Thankfully, Greg and Dale finally appear about this time and I start walking, leaving them to catch up. It is at this point a young man in scrubs meets me along the walkway and asks, "Is everything ok ma'am?" I motioned behind me and said I was waiting for 'them'. He answers, "Ok. Someone pushed the security button."
I'm thinking, "IT WASN"T ME!! I DIDN'T DO IT!!" Do you think he believed me? :) lol
Tuesday - Preschool Day 2 - "Cowboy Day"
So. After Day 1 started with enthusiasm and ended in disinterest, I didn't know what to expect for Day 2. Dale woke up and I got worried. He didn't want to go. He didn't want to have school on Tuesday. He didn't want to wear his cowboy clothes. He didn't want to eat breakfast. Well - ok. On second thought he at least decided he could have some cereal. Don't want to go too far with this "I don't want to" stuff I guess. I insisted all along the way that he WAS going to school, and he WAS going to wear his cowboy clothes. All the while thinking I'd give him the month of September and then if he doesn't like it we'll just forget preschool! And I couldn't help wonder... is he scared?
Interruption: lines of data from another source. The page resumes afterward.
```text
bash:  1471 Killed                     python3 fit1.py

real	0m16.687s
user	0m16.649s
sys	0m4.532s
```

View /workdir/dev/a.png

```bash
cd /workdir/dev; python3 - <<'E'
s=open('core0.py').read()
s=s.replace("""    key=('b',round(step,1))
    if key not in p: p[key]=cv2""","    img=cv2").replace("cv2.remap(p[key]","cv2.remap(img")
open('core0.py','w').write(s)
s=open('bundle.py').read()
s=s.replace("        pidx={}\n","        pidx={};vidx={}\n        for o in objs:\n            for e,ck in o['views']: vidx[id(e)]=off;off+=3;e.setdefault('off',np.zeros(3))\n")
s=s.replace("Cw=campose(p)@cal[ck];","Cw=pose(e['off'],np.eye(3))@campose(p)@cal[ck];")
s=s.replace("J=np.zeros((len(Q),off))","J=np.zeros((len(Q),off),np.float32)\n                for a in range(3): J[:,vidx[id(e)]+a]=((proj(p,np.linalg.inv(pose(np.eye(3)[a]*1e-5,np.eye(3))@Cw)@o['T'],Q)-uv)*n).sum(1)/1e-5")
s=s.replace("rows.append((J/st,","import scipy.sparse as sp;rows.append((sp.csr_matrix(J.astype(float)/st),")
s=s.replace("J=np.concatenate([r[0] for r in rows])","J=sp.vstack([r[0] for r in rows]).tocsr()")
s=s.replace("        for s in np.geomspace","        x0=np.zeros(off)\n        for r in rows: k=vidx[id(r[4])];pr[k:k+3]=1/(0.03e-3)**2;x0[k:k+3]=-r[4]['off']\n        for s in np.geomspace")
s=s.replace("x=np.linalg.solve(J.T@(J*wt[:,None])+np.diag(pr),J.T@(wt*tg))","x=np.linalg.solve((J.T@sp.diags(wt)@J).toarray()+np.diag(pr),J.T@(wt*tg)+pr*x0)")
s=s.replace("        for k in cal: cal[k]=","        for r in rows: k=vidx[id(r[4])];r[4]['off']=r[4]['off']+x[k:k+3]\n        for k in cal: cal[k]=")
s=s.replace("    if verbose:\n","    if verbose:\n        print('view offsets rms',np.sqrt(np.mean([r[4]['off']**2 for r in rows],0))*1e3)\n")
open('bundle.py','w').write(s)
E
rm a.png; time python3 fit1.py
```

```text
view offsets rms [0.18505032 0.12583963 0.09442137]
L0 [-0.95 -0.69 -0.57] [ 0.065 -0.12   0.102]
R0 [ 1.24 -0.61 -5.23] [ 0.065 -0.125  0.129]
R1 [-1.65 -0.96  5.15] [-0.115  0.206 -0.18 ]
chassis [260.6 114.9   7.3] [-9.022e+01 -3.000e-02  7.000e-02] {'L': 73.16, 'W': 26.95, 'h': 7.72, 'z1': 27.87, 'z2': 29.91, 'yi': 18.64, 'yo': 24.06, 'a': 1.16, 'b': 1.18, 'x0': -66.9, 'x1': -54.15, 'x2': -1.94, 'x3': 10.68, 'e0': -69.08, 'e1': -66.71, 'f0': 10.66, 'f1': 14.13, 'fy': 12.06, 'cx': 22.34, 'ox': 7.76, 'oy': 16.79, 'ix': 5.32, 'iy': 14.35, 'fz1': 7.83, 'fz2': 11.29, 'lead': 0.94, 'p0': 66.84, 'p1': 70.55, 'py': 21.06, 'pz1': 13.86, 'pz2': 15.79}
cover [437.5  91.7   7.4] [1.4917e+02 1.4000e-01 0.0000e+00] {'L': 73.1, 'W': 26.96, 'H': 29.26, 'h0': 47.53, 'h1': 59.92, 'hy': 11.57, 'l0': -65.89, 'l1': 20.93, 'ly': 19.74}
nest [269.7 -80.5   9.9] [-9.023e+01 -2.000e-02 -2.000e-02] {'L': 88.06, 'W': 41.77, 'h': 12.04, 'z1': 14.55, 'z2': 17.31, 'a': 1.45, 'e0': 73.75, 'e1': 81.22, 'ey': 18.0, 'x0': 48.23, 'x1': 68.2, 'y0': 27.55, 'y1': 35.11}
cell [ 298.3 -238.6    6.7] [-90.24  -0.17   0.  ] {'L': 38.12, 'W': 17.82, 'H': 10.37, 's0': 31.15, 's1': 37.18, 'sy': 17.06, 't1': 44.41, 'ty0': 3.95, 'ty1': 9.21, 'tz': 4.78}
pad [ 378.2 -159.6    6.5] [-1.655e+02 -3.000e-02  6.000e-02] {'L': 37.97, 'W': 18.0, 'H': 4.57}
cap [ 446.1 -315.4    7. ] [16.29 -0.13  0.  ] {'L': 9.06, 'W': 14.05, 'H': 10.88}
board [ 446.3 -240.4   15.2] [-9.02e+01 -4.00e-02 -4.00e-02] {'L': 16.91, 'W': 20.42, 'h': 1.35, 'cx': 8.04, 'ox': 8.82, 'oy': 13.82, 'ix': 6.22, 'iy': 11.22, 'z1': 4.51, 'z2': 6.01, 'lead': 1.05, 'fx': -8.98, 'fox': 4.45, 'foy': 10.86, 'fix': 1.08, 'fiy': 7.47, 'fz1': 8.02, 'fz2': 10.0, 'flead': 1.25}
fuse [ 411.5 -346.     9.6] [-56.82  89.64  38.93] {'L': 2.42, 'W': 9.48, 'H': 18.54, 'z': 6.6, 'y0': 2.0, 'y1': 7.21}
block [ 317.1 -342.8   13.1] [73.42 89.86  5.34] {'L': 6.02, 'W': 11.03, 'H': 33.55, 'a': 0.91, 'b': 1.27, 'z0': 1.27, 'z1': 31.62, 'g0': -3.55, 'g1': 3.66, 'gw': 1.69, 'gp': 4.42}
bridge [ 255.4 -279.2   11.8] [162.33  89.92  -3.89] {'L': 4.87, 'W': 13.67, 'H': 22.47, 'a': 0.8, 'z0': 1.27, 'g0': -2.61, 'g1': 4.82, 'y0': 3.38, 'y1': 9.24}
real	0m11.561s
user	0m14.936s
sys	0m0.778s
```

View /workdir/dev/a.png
Is he lonely? Are they mean to him? Is some kid a biter? Is he having some sort of 'issue'!!??
As we began to cross the parking lot, I was happy enough to see him at least CARRY the cowboy hat. I couldn't imagine how in the world I could get him to wear it and didn't even want to try. And I tell you...that parking lot must be magic. Halfway across it, I had to go back to the van to get Dale's backpack, but DALE said, "I'm just going to follow those people and go ahead inside."
Hmph. So much for issues.
He's just a grump in the mornings!
This will be something we can work on together....fun Mother-Son Project for Self-Improvement. I'm sure Greg will be praying for success for all participants.
So...back to preschool. First thing out for Cowboy Day was a ride on a real Longhorn! His name? Bubba. Isn't that just the coolest? (Notice the cowboy hat is ON Dale's head - and with no objections!)
Alan got a ride on Bubba too!
Only in Texas. (And yes - my child is the only one wearing tennis shoes for Cowboy Day.)
After they got their rides, all the kids lined up and sat on the curb in front of Bubba for a picture. It's really cute. I would show it here, but #1 - I think there is some kind of internet law or ettiquite or something about not posting pictures of other people's children without some serious looking written permission. #2 I'm not sure if my photo editor has a nifty blurring tool. #3 - It would take too long to blur 12 kids faces, and I'm ready to go to bed. And, #4 - I'd feel kind of weird about doing that blurry thing to Dale's new classmates anyway.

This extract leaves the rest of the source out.